But on a more macro level, virtual cards do also add more value by replacing corporate cards in additional ways (as discussed in the next section). In fact, the shift of users to virtual cards instead of credit cards has already started. According to a 2019 report by Juniper Research, the use of virtual cards for business expenditures is expected to grow by 90% in the next few years, and usage is slated to pass $1 trillion by the year 2022. Even a report by Accenture stated that as many as 25% of Fortune 100 companies are now using virtual cards. 

What are these businesses seeing that others are yet to consider?

Factors propelling the shift to virtual cards for businesses 

There are several reasons why more and more businesses are inclined towards switching out physical cards with virtual cards. Some of the most pertinent factors supporting the switch to virtual cards can be encapsulated as follows: 

  1. Easy Process 

These cards can be easily issued, instantly paused/hotlisted, or canceled. None of it requires any lengthy and tedious paperwork as most of these things can easily be done online via self-service portals or mobile apps. 

  1. Dynamic expenditure management powered by automated reporting

There’s an excess of customization options – such as limiting the number of transactions, eligible vendors, or the spending limit on the virtual card – available as a tool of effective control over their budget and expenditure. The virtual cards give an option to the employer to maintain spending limits based upon the total amount of spending or the number of transactions. This can help guide budgeting in a better direction and effectively use company resources. 

In addition to steering employee expenditure in the right direction (and that too on an individual basis), a virtual simultaneously assists in ensuring more robust expenditure management at an organizational level. Virtual card usage allows for real-time reporting for each and every employee. It’s automation magic at work! 

Of course, this can be used as an opportunity to adjust and tweak future expenditure limits individually or for the entire business at efficiency levels never seen before. In short – it is a boon for small businesses or startups where limited resources and effective budgeting is essential for survival and growth.

  1. Eliminates the need for expense reports

Since all expense transactions can be accessed with just a simple click, considerable amounts of time and resources on paperwork can be saved. As a business, you know that this translates into cost savings. In addition, a virtual card completely eliminates the need for filing requisitions, invoices, and bills. The accounting and finance department, therefore, have a far easier time generating expense reports. What’s not to love?

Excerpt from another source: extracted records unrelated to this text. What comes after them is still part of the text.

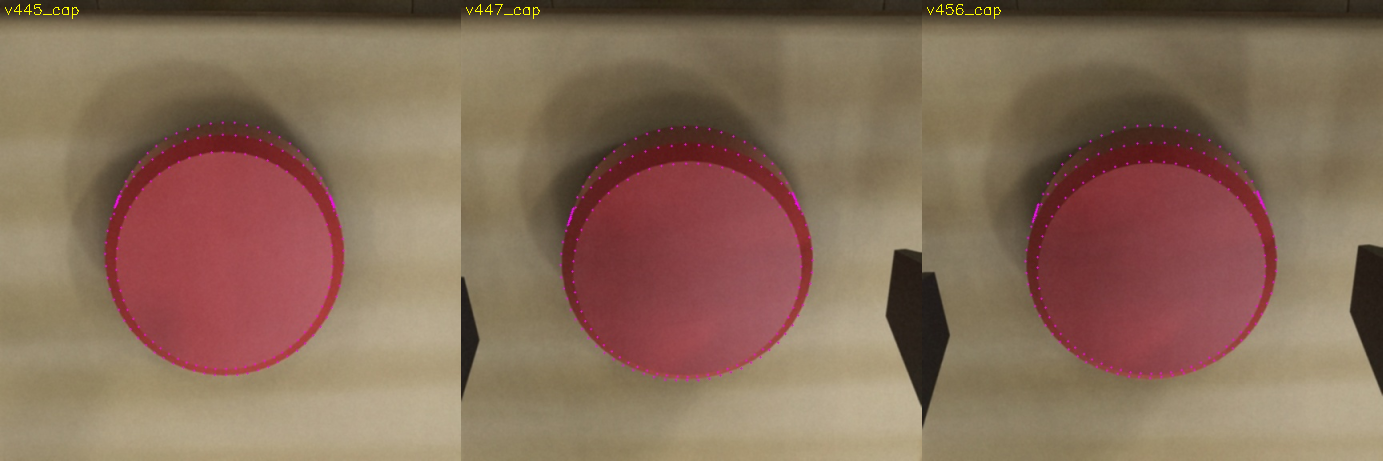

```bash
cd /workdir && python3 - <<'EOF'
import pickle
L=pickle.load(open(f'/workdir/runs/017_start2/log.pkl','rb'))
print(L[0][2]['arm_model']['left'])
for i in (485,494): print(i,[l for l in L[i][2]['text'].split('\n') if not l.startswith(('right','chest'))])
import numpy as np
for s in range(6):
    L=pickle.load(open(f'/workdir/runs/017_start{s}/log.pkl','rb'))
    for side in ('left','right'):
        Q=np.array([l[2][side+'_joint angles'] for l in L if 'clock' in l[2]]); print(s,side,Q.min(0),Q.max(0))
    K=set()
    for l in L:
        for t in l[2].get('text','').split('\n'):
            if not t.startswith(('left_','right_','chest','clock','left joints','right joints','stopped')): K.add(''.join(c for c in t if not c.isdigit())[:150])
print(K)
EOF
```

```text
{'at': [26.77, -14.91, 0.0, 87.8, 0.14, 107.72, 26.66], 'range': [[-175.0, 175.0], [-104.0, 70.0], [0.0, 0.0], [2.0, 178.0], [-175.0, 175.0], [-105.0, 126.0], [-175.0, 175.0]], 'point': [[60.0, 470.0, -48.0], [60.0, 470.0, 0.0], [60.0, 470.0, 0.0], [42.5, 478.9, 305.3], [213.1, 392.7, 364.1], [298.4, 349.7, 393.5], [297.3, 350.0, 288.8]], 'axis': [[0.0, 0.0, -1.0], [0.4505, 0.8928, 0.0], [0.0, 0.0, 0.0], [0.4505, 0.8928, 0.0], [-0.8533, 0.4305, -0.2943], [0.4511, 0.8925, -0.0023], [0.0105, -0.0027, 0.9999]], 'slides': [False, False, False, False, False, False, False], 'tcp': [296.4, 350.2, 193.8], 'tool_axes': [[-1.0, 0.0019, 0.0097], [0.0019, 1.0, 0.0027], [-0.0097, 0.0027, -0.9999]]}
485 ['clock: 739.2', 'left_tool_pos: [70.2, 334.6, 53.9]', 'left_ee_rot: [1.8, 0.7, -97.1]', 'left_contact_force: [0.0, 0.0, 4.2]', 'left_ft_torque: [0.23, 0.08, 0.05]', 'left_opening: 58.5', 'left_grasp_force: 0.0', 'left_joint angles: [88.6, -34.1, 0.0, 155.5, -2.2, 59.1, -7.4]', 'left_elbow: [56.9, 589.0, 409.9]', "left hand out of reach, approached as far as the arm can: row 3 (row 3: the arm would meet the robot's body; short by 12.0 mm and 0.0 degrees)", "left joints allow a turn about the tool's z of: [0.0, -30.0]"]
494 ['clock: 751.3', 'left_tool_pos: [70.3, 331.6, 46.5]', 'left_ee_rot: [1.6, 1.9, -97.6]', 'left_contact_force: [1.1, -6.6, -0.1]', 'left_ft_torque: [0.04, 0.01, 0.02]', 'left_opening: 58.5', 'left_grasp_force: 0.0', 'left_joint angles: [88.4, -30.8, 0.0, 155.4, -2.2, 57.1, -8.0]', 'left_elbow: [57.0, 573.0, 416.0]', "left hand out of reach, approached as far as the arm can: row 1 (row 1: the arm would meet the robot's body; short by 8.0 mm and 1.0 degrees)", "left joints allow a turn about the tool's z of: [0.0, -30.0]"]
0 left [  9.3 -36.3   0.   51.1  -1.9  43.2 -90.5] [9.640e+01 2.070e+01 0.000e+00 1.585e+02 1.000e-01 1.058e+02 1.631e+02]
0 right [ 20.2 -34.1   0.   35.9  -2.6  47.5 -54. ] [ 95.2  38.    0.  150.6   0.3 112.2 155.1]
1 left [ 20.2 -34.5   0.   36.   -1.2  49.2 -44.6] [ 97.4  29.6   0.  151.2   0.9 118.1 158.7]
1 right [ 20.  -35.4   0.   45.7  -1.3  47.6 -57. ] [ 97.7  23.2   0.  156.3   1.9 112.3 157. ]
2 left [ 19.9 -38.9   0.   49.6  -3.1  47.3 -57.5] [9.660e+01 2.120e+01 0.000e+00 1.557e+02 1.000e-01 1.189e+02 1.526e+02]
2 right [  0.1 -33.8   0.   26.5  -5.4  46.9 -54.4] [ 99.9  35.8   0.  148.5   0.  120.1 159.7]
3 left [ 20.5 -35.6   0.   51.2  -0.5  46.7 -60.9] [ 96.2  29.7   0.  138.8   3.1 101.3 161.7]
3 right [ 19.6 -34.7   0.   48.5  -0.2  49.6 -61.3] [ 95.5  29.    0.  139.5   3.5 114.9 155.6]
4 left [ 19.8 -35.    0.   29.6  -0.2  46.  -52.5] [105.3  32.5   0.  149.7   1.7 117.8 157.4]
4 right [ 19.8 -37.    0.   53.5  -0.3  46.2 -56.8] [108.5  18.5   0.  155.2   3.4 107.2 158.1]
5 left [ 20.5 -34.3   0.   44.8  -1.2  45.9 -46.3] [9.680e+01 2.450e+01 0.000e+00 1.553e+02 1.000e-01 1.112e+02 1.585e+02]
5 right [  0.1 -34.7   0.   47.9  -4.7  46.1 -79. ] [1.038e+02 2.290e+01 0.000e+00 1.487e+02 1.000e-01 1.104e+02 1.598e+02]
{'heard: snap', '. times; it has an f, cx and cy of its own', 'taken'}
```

The conventional Corporate Card or Virtual Card: the choice is obvious 

Due to these utilities and advantages over the conventional corporate card, it is frankly unsurprising to see an increasing number of businesses opting for virtual cards. Its ease, flexibility, and options for customization make it very useful for enterprises, after all. However, there’s room to optimize this decision even further. Pick a brand like Salt to fulfill your virtual card requirements, and you’re ensuring security, integrity, and seamless integration with your organization. Click here and join the waitlist for Salt, and gift yourself seamless banking services, including virtual cards of course, with just a click.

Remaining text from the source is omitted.